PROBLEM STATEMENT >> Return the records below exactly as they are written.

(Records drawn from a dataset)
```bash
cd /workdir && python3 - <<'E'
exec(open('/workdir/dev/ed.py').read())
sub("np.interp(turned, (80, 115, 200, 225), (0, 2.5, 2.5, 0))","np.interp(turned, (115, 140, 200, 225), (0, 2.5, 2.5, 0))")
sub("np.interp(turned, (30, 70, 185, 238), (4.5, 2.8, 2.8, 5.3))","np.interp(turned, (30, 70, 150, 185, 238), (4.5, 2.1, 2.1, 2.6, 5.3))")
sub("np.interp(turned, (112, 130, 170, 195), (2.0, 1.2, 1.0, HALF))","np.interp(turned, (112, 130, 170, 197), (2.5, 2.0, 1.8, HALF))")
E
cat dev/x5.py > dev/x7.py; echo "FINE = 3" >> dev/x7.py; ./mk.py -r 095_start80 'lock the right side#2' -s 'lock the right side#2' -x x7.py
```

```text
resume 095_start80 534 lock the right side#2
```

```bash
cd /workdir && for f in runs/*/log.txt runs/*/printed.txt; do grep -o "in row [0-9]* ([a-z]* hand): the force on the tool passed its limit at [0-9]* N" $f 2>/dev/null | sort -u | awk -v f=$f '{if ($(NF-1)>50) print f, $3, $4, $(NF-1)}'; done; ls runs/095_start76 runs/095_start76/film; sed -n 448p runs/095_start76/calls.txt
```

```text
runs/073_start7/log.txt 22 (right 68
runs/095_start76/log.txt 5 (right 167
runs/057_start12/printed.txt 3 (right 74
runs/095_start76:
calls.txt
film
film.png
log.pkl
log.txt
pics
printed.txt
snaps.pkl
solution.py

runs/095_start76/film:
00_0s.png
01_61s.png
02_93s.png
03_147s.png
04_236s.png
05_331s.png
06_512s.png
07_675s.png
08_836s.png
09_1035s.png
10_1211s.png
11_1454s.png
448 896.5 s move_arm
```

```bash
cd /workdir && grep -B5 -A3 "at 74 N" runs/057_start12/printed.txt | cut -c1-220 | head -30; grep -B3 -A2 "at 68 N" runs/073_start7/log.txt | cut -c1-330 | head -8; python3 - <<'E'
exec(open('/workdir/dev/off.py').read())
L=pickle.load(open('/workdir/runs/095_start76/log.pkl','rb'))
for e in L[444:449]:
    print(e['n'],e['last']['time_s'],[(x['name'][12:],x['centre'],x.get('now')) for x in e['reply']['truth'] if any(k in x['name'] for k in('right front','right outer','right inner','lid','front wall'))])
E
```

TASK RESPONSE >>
```bash
cd /workdir && python3 - <<'E'
exec(open('/workdir/dev/ed.py').read())
sub("np.interp(turned, (80, 115, 200, 225), (0, 2.5, 2.5, 0))","np.interp(turned, (115, 140, 200, 225), (0, 2.5, 2.5, 0))")
sub("np.interp(turned, (30, 70, 185, 238), (4.5, 2.8, 2.8, 5.3))","np.interp(turned, (30, 70, 150, 185, 238), (4.5, 2.1, 2.1, 2.6, 5.3))")
sub("np.interp(turned, (112, 130, 170, 195), (2.0, 1.2, 1.0, HALF))","np.interp(turned, (112, 130, 170, 197), (2.5, 2.0, 1.8, HALF))")
E
cat dev/x5.py > dev/x7.py; echo "FINE = 3" >> dev/x7.py; ./mk.py -r 095_start80 'lock the right side#2' -s 'lock the right side#2' -x x7.py
```

```text
resume 095_start80 534 lock the right side#2
```

```bash
cd /workdir && for f in runs/*/log.txt runs/*/printed.txt; do grep -o "in row [0-9]* ([a-z]* hand): the force on the tool passed its limit at [0-9]* N" $f 2>/dev/null | sort -u | awk -v f=$f '{if ($(NF-1)>50) print f, $3, $4, $(NF-1)}'; done; ls runs/095_start76 runs/095_start76/film; sed -n 448p runs/095_start76/calls.txt
```

```text
runs/073_start7/log.txt 22 (right 68
runs/095_start76/log.txt 5 (right 167
runs/057_start12/printed.txt 3 (right 74
runs/095_start76:
calls.txt
film
film.png
log.pkl
log.txt
pics
printed.txt
snaps.pkl
solution.py

runs/095_start76/film:
00_0s.png
01_61s.png
02_93s.png
03_147s.png
04_236s.png
05_331s.png
06_512s.png
07_675s.png
08_836s.png
09_1035s.png
10_1211s.png
11_1454s.png
448 896.5 s move_arm
```

```bash
cd /workdir && grep -B5 -A3 "at 74 N" runs/057_start12/printed.txt | cut -c1-220 | head -30; grep -B3 -A2 "at 68 N" runs/073_start7/log.txt | cut -c1-330 | head -8; python3 - <<'E'
exec(open('/workdir/dev/off.py').read())
L=pickle.load(open('/workdir/runs/095_start76/log.pkl','rb'))
for e in L[444:449]:
    print(e['n'],e['last']['time_s'],[(x['name'][12:],x['centre'],x.get('now')) for x in e['reply']['truth'] if any(k in x['name'] for k in('right front','right outer','right inner','lid','front wall'))])
E
```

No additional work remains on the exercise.